Parallèlement, les récentes déclarations de Trump concernant son projet de prendre le contrôle de Gaza ont également compromis les efforts de négociation. La délégation du Hamas a affirmé que la garantie américaine de cessez-le-feu n'était plus valable compte tenu de la volonté de Trump de déplacer les Palestiniens de la bande de Gaza. Le groupe armé a ajouté que les médiateurs avaient suspendu les discussions jusqu'à ce que Washington manifeste clairement son intention de reprendre les négociations par étapes. La Maison Blanche a également menacé de suspendre l'aide à la Jordanie et à l'Égypte si ces deux pays n'acceptent pas la présence des Palestiniens à Gaza dans le cadre du plan de reconstruction proposé par Trump.

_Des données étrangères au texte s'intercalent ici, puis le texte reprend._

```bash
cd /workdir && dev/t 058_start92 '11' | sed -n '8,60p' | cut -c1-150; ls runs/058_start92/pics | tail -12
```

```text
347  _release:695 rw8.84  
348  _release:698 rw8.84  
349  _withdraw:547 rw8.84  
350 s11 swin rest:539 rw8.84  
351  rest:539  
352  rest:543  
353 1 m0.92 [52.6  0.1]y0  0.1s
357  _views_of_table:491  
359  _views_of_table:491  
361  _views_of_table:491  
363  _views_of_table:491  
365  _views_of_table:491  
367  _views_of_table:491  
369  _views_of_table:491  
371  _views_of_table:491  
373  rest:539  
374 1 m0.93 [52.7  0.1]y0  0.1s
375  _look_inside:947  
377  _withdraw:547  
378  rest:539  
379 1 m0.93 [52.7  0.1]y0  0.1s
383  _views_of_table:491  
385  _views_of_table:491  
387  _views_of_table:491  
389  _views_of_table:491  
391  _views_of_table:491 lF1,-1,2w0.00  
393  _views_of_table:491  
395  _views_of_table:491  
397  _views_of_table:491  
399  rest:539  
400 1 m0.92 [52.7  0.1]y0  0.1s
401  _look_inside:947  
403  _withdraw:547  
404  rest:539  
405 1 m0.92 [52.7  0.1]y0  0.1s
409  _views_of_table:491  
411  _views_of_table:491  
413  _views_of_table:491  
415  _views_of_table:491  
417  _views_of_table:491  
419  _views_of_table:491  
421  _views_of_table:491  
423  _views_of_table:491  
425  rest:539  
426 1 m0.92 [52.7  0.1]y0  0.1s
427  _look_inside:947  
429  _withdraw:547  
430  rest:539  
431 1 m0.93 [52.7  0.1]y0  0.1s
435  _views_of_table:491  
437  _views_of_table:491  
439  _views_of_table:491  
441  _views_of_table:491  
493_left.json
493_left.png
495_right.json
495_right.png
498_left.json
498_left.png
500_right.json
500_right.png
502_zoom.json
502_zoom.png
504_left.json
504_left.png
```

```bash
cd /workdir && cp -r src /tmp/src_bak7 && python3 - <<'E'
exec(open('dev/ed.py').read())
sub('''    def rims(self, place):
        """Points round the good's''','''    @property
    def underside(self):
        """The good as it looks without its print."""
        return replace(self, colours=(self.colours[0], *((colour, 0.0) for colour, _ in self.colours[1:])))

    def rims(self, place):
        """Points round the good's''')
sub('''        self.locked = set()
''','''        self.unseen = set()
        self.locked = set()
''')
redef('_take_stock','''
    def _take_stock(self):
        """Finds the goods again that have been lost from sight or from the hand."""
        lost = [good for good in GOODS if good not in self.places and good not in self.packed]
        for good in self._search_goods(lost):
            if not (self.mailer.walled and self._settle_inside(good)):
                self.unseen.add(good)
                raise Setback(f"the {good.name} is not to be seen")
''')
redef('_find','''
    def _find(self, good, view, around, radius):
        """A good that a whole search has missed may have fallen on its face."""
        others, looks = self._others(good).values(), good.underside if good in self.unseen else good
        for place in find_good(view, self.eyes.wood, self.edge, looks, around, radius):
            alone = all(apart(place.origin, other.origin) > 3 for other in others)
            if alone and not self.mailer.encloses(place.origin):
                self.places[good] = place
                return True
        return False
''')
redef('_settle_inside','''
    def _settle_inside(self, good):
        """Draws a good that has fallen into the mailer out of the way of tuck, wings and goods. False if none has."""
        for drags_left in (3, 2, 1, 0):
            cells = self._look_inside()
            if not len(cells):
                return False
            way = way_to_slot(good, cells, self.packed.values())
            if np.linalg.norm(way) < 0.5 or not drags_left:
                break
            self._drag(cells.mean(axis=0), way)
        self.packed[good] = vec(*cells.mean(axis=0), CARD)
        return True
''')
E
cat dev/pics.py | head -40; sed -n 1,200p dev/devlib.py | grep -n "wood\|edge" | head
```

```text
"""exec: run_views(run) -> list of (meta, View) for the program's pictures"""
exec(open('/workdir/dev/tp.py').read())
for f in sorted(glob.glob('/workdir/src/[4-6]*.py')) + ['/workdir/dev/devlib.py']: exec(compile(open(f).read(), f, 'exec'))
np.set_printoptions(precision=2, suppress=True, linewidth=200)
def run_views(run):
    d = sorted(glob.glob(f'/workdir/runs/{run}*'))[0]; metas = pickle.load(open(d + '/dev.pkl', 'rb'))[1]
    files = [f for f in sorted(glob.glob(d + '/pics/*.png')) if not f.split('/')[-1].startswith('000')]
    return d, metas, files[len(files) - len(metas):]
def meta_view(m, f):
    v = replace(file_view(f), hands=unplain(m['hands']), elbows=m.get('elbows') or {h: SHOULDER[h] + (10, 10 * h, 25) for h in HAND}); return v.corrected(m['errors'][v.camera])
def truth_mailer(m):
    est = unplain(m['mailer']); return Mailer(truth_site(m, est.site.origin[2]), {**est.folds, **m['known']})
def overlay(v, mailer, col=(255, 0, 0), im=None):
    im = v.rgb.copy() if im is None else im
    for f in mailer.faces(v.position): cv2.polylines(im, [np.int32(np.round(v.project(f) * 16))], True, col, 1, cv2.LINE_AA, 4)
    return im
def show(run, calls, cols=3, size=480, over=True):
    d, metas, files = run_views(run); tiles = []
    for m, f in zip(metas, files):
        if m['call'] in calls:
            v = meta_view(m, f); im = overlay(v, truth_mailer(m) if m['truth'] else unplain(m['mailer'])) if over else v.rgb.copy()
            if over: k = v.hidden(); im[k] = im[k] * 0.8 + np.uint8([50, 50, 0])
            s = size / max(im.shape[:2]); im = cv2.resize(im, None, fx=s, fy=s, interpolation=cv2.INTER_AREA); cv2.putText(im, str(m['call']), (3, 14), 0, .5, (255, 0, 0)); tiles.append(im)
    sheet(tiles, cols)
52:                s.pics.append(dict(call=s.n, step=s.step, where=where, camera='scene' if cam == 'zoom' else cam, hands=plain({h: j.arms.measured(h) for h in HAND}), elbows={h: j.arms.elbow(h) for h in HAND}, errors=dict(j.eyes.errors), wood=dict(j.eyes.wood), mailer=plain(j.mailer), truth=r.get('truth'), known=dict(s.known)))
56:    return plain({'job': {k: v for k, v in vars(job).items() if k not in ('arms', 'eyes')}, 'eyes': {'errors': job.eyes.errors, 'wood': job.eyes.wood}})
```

La Russie affirme que ses relations avec les États-Unis sont au bord de l'effondrement.
Le 10 février, le vice-ministre russe des Affaires étrangères , Sergueï Riabkov, a souligné que les tensions entre les États-Unis et la Russie étaient graves et risquaient de dégénérer. Selon l'agence TASS, M. Riabkov a déclaré que l'administration de l'ancien président américain Joe Biden privilégiait la guerre hybride, intégrant dans ses documents l'idée d'infliger une défaite stratégique à la Russie et cherchant à imposer cette volonté à ses alliés.
Des responsables diplomatiques russes ont ajouté que Moscou et Washington n'étaient pas encore parvenus à un accord sur des contacts de haut niveau, bien que l'équipe du président Donald Trump souhaite reprendre le dialogue bilatéral. Le 9 février, M. Trump a déclaré à la presse avoir parlé avec le président russe Vladimir Poutine et se disait impatient de poursuivre les discussions. Le Kremlin n'a pas confirmé les informations selon lesquelles les deux dirigeants se seraient entretenus par téléphone.